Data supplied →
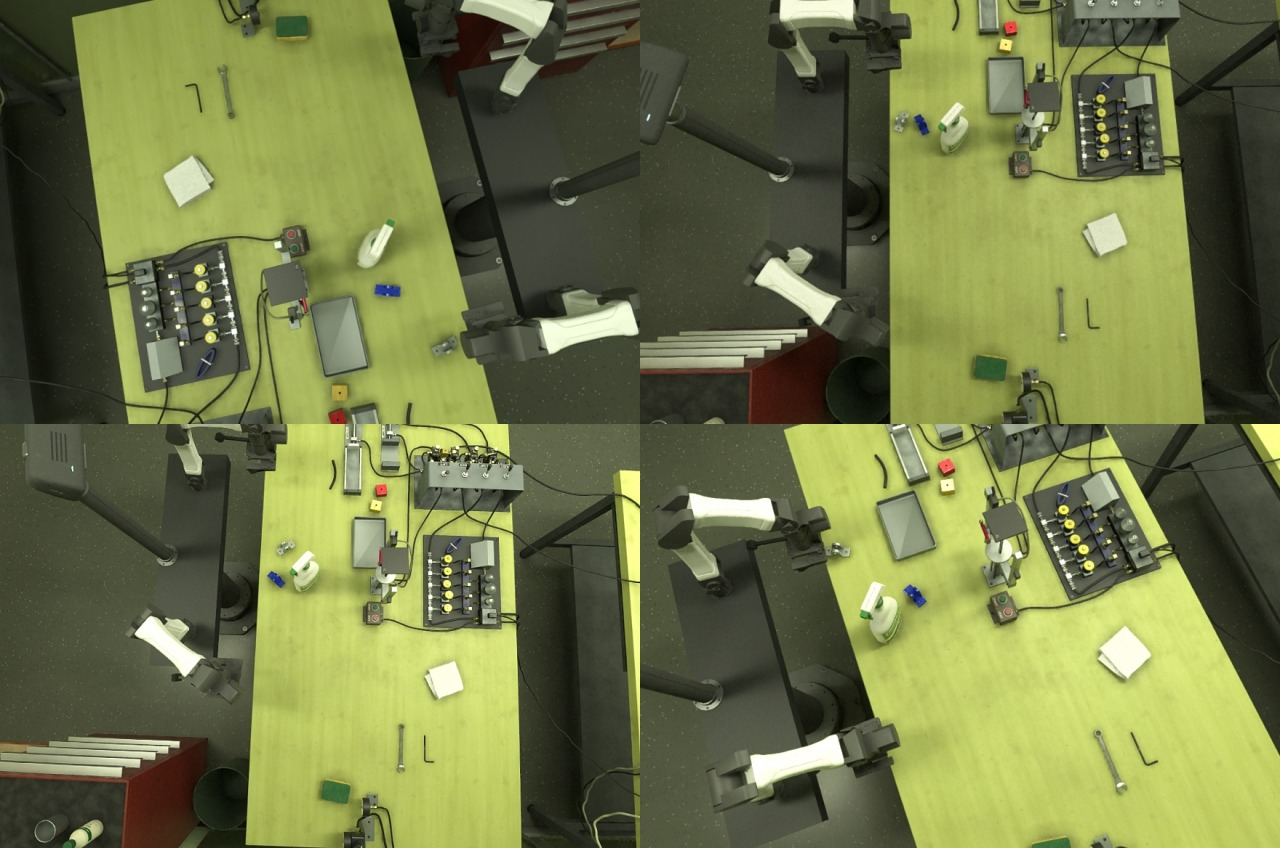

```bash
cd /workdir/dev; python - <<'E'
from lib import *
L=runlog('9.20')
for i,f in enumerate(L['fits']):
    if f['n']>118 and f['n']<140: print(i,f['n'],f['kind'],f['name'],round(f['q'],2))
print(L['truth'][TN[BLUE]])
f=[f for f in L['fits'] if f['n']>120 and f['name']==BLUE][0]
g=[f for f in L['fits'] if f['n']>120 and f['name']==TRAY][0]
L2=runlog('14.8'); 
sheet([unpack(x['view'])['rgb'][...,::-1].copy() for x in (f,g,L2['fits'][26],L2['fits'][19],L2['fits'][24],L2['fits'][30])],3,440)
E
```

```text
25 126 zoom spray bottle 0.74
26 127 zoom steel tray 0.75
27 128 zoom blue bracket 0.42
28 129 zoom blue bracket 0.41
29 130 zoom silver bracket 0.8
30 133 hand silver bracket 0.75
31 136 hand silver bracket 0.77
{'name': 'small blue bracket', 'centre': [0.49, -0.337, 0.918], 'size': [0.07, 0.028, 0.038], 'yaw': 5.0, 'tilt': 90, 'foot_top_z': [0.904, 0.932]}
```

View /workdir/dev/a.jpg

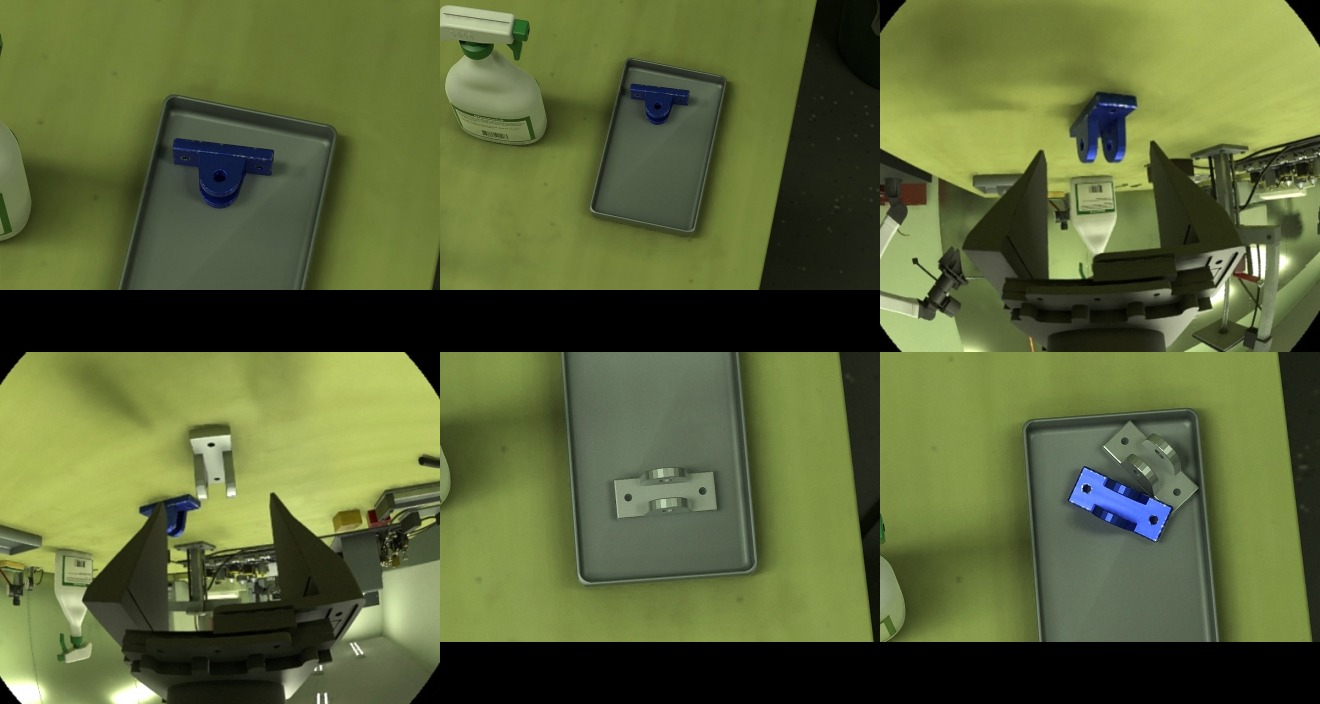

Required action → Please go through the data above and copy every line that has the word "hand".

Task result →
30 133 hand silver bracket 0.75
31 136 hand silver bracket 0.77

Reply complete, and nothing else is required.